Nanotechnology has supported breakthrough innovation across many industries yet has been met with mixed stakeholder views. Recently, BSR hosted a member event for pharmaceutical companies to discuss nanotechnology applications in the healthcare sector and to consider the related CSR implications. It was an educational experience to be sure with lectures from two science luminaries: Dr. David Hollinshead, Director Science Policy, AstraZeneca and Mike King, an expert from MATTER—a U.K.-based organization focused on stakeholder engagements surrounding new technology applications and their implications for civil society.

Compared to the most material issues pharmaceutical companies face—access to medicines, product quality, supply chain, ethics in sales and marketing—nanotechnology is often treated as a horizon issue. While there are some stakeholders with questions around nanotechnology, we learned that the objective science behind nanotechnology stands to bring pharmaceutical companies more opportunities than risks.

Nano means “small”—and the simple fact is that smaller particles have larger surface area and are therefore more quickly absorbed into the blood stream. As Dr. David Hollinshead put it, “Nanomedicines are most likely better medicines.” And already, many pharmaceutical companies have begun utilizing nanotechnology to improve drug delivery and targeting. In oncology, for example, nanomedicines are being tested for their ability to reach cell targets that have otherwise eluded more conventional medicines.

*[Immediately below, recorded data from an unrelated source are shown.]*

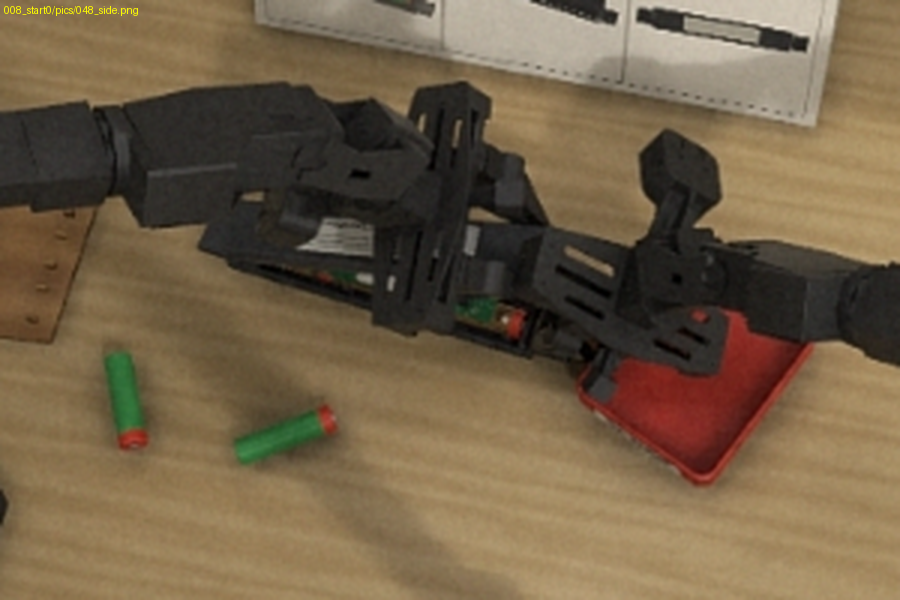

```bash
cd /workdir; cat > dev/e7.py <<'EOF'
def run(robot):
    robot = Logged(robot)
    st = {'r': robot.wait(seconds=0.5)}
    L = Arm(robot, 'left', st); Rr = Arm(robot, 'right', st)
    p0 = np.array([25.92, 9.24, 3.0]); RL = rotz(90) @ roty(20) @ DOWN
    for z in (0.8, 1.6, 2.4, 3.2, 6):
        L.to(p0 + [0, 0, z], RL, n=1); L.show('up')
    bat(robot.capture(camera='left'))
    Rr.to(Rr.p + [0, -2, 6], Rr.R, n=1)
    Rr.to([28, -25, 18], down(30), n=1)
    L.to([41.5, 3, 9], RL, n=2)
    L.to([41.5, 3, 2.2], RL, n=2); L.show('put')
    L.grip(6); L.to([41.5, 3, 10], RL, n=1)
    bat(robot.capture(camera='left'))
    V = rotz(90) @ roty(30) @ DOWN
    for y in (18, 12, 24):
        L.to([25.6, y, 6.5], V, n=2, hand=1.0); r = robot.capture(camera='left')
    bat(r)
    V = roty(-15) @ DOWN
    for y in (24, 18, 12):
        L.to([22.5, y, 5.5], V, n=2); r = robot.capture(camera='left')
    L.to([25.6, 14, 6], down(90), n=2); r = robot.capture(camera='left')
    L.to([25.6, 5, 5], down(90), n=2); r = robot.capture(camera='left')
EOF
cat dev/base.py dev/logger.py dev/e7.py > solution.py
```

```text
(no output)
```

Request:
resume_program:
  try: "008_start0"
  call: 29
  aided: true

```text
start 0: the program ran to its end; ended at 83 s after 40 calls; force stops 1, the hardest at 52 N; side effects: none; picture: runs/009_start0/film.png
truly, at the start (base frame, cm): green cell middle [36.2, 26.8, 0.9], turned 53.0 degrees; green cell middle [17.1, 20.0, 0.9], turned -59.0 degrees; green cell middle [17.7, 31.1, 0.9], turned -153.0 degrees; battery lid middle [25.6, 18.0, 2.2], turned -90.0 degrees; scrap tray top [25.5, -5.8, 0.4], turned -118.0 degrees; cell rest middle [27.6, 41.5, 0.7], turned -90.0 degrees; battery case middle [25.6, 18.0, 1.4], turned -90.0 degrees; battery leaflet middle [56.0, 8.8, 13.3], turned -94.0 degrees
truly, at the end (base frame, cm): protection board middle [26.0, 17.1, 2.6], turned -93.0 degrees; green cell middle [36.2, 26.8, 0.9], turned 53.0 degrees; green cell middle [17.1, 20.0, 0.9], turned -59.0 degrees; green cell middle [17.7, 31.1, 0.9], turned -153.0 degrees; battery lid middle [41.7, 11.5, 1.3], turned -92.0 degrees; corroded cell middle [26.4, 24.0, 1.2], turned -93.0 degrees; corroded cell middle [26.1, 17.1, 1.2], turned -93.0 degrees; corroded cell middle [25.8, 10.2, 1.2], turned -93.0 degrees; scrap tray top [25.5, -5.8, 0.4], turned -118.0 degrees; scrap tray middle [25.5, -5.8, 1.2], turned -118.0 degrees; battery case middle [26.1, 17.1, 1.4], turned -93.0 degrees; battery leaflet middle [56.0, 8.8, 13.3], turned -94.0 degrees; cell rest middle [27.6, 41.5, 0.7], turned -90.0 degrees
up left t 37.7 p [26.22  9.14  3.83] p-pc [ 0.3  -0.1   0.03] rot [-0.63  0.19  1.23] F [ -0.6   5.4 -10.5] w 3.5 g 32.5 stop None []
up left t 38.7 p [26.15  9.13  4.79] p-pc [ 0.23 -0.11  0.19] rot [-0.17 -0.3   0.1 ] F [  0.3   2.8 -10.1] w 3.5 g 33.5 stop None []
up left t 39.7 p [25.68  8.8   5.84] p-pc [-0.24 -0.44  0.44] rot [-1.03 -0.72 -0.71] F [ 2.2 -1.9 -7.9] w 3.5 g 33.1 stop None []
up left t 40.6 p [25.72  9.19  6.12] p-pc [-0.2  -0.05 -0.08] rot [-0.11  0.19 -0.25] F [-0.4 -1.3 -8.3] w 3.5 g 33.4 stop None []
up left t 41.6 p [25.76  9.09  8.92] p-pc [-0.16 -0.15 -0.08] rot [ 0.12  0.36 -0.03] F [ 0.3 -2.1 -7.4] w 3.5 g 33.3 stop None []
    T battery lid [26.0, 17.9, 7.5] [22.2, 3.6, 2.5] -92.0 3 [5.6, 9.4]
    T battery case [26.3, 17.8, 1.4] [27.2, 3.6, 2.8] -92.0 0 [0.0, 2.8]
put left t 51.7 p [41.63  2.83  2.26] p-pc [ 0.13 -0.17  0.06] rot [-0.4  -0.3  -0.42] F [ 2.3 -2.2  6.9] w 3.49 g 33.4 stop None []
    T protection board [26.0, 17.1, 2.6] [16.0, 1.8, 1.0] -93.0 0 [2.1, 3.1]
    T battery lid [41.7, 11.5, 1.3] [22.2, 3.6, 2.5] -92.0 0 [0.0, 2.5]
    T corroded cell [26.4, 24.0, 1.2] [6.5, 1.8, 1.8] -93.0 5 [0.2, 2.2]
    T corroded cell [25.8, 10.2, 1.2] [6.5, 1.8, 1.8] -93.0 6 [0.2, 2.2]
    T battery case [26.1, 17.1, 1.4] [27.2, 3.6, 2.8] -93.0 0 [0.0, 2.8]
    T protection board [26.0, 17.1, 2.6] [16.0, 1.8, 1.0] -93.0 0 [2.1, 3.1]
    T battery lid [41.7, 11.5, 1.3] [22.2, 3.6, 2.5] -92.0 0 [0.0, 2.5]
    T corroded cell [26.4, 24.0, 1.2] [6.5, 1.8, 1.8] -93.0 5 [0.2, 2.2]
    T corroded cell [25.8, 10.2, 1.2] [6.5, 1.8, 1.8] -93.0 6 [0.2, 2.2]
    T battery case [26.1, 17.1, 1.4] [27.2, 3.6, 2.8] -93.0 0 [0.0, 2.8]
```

Yet, the nature of this scientific advancement remains surrounded by “unknown unknowns.” And there is a need for companies—in the pharma sector and beyond—to be proactive in the management and communication of this technology. From MATTER’s “Walking with Stakeholders” project, we know that lack of information is itself a source of distrust among stakeholders. As King put it, “It’s not so much that nano is an issue today, but it’s worth managing and watching closely if only to avoid a situation like that in which Monsanto found itself with GM (genetically modified foods).”

So for pharmaceutical companies, the question is not, “Is nano a stakeholder concern?” but rather, “What do we need to learn, and then what do we need to show our stakeholders to gain their trust?”